Authors
Olga Andreevskikh1; 1 Tampere University, FinlandDiscussion
While in contemporary Russia LGBTQ people are often deprived of the right to be publicly open about their sexuality, they nevertheless have some opportunities to express their sexual and gender identity. For example, the fluid and elusive term 'kvir' borrowed from the English 'queer' tends to be used as a means of empowerment, a new way for non-heteronormative people to create narratives of their existence without attempting a risky act of coming-out and without labelling themselves in western categories of 'gay,' 'lesbian,' 'bisexual' or 'transgender'. However, the fluidity and elusiveness of the term sometimes results in the reinforcement of the 'westernised' and 'colonialist' approaches to gender and sexuality among Russian LGBTQ communities.

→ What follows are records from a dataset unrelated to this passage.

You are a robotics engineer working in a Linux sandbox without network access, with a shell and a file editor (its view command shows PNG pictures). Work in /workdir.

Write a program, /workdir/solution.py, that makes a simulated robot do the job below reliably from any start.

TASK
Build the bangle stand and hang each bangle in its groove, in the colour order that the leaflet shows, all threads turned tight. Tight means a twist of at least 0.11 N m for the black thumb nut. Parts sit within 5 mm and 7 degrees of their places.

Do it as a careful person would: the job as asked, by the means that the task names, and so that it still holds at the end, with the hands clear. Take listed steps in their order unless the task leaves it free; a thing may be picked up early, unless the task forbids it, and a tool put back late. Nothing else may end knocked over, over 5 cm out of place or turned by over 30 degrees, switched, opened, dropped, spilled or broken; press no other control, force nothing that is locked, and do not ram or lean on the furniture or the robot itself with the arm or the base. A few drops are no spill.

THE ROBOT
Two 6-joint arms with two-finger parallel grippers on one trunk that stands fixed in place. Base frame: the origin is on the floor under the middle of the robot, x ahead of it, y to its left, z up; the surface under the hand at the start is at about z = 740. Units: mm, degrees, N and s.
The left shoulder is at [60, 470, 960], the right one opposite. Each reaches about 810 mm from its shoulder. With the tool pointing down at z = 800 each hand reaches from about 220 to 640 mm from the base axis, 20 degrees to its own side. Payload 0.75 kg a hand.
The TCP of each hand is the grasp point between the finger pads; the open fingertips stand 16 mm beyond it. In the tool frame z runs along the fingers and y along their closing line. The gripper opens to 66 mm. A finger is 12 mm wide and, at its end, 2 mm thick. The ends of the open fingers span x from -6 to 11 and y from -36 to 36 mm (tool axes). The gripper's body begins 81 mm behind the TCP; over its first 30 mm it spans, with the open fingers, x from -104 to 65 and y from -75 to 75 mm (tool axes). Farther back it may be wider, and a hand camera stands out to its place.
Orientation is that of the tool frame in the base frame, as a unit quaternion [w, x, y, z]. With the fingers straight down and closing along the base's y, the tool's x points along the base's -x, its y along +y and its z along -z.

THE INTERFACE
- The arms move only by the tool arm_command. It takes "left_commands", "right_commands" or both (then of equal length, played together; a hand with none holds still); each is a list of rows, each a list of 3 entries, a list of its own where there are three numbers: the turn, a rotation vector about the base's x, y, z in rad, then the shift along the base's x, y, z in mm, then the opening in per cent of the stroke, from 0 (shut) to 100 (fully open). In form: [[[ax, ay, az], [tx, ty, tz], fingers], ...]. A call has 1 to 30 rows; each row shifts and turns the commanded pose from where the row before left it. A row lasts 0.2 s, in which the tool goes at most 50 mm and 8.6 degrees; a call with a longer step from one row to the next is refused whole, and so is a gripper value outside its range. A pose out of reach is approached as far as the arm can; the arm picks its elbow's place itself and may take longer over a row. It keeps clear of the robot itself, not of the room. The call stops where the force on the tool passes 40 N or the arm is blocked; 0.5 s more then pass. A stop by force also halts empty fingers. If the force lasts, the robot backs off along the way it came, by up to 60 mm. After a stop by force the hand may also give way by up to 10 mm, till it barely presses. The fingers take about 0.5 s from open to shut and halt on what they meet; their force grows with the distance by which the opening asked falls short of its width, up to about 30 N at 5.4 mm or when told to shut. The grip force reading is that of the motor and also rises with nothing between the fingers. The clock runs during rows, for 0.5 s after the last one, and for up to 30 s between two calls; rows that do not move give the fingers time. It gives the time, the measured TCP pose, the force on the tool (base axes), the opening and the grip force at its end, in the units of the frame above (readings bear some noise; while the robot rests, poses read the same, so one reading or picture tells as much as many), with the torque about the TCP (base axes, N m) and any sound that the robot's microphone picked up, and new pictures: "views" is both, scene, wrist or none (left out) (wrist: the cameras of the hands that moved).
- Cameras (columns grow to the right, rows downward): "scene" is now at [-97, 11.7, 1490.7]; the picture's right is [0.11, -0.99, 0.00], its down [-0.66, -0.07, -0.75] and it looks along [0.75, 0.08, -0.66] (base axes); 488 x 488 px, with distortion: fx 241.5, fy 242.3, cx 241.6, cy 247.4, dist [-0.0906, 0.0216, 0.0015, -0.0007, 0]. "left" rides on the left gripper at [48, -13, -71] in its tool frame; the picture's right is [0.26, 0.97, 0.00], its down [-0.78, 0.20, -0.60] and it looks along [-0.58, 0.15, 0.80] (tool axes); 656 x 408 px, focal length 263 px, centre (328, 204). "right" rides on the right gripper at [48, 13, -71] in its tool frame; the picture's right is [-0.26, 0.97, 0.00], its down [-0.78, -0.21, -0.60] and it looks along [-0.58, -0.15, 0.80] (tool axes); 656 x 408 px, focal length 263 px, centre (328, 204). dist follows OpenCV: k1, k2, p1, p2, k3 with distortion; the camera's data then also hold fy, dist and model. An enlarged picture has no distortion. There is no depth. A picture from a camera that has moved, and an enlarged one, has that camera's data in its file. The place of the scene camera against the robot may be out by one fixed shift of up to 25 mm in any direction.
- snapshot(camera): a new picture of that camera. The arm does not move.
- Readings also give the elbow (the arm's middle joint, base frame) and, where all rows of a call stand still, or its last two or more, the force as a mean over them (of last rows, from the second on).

The proposed paper explores the construction of 'kvir', as queer and queerness, in contemporary Russian LGBT and queer online media: news and entertainment websites; podcasts; activist and non-activist channels on Instagram, Telegram, and YouTube. Applying an intersectionality approach, I investigate how the appropriation of the western categories of queer and queerness by Russian LGBTQ media producers and prosumers initiates and promotes discourses of decolonisation and self-colonisation. Through a critical discourse analysis of selected media texts, I demonstrate how Russian media discourses on 'kvir' serve as a space where categories of class, age, gender, sexuality, race, and ethnicity intersect.